I do not mean it as hyperbole when I tell you that I intend to be great, the greatest even. I am committed to this, like my lungs are committed to breathing. The world will have to suffocate me into a collapse to stop me. And when I am down, it will have to hold me there in place or I will rise again. This is the sort of mindset I use to approach not just what I do, but who I am. I guess in many ways, who I am is defined by what I do. 

For people like me, born with this madness and the faith in self to see it through, this is quite a unique time to be born into. The world is literally at our fingers tips. From the screens of our phones even in small sleepy towns, we hold information begging to be organized into knowledge. Can you even begin to imagine the suffering, the ploughing, of many before us? Thirsty but only surrounded by sun-dried wells to draw from. This is a great blessing for the disciplined, the truly committed, the real servant of the work. For the wannabe, the glory hunter, the egotist living in the fantasy of a romantic projection, this is a curse. A curse that they gulp down in a rush like lips to honey because they think tasting is in the tongue. They think seeing is in the eye, feeling on the skin. Fools. They live in illusion, worshipping at the feet of gods, dead or alive. They do not understand that the gods only stand so that we may stand on their shoulders for the ones after to stand yet on ours. Idolators. Resist the abyss of distractions, the pull of hive-minded thinking in defined categories, the seduction of 21st-century material culture. 
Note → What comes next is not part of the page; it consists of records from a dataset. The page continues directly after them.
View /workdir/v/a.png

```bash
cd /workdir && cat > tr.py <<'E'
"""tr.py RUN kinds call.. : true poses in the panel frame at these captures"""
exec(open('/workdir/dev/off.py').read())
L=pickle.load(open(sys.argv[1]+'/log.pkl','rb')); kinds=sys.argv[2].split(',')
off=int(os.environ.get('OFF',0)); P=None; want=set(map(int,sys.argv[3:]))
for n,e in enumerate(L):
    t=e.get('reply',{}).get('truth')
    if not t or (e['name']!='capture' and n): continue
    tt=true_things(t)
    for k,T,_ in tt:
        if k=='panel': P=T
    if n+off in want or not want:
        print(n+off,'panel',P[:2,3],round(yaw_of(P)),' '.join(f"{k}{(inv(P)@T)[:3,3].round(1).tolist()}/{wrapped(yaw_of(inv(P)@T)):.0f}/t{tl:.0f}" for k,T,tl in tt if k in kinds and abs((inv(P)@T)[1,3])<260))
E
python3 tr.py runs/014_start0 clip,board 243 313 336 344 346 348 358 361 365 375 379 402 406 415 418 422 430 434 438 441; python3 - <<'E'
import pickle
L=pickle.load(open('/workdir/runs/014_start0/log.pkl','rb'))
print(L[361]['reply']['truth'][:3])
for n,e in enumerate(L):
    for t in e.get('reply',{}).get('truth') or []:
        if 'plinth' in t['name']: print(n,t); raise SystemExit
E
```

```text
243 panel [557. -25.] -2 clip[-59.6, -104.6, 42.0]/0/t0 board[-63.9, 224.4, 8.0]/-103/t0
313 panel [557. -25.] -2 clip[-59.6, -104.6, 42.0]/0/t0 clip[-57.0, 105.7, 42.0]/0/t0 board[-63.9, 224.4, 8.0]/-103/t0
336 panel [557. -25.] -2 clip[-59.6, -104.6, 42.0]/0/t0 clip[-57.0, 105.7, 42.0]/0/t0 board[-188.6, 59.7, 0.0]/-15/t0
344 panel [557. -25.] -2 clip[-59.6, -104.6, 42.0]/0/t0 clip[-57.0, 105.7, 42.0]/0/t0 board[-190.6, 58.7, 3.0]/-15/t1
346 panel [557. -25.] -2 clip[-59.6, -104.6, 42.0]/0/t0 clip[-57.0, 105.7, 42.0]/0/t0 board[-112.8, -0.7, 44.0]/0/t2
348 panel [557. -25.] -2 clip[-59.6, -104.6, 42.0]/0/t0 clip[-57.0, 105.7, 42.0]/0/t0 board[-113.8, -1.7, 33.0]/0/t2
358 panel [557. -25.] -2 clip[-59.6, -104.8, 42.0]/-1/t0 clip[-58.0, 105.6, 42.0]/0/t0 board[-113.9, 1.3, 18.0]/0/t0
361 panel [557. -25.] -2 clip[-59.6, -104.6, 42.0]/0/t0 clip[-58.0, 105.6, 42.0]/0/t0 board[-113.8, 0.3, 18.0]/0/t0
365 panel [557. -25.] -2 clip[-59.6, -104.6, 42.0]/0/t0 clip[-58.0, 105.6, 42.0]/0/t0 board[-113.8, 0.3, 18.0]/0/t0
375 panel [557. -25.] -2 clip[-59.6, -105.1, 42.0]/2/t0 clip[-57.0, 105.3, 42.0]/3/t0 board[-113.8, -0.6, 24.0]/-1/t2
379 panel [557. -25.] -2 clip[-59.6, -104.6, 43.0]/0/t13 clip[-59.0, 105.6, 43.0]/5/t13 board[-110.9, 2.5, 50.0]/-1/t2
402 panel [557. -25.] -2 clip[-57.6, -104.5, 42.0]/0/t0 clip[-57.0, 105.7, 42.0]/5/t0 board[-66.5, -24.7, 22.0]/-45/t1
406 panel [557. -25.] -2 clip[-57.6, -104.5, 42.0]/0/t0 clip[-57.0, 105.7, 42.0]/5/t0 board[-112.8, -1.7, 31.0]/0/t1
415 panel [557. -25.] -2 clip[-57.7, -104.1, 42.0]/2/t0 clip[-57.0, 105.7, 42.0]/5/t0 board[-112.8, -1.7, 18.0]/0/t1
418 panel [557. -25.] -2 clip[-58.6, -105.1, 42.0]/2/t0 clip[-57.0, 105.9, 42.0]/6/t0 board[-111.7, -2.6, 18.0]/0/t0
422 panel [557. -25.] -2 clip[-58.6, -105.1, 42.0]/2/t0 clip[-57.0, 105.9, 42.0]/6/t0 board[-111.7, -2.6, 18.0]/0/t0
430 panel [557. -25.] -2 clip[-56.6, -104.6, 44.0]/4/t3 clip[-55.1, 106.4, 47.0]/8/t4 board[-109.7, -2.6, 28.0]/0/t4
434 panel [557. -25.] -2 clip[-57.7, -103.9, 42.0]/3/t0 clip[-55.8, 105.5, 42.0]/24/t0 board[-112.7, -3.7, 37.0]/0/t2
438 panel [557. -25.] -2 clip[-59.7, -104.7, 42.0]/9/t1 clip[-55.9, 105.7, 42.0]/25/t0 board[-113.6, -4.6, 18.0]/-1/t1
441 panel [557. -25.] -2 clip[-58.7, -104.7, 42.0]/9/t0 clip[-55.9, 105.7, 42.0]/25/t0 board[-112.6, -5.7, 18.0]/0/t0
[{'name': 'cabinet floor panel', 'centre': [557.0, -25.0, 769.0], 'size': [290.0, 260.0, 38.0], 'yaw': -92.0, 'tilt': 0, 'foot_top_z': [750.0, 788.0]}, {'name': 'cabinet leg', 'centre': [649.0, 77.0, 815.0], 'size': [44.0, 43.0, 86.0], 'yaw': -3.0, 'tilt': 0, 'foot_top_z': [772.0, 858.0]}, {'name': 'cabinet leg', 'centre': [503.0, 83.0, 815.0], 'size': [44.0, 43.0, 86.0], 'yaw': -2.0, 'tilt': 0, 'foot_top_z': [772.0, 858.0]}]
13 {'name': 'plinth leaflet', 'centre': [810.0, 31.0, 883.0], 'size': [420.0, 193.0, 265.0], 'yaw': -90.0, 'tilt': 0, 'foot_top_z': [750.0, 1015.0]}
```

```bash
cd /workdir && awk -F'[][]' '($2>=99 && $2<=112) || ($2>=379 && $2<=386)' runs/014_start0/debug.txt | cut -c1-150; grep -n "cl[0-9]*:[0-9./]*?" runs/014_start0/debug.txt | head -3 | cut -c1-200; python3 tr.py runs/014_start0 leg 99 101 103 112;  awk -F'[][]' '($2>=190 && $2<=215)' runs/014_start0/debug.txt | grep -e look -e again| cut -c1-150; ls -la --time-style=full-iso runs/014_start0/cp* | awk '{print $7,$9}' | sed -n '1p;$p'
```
You will spot these impostors, easily. They talk more than they work, they complain more than they solve. Excuses, excuses, excuses. And they wish upon shooting stars for miracles. Miracles of quick success, instant greatness. Like all the other instant things they get; microwaved food, right swiped love, fast liked posts. They do not want their hands to be stained with soil, but expect their mouth to shine with oil. They cannot understand that in time even the vastest desert’s sand can be counted, a grain at a time. 

Do not seek quick praise, do not be impatient with the work, yourself, or time itself. Seek first to know who you are, who you really are. And then what is true. Allow yourself room to grow, to change. The caterpillar, after all, must incubate in its cocoon to allow itself to emerge as the butterfly. For how long can you truly be still? Allow your eyes to see the world from perspectives beyond the narratives you have been trained in. Allow yourself to be born again, and then again and again.  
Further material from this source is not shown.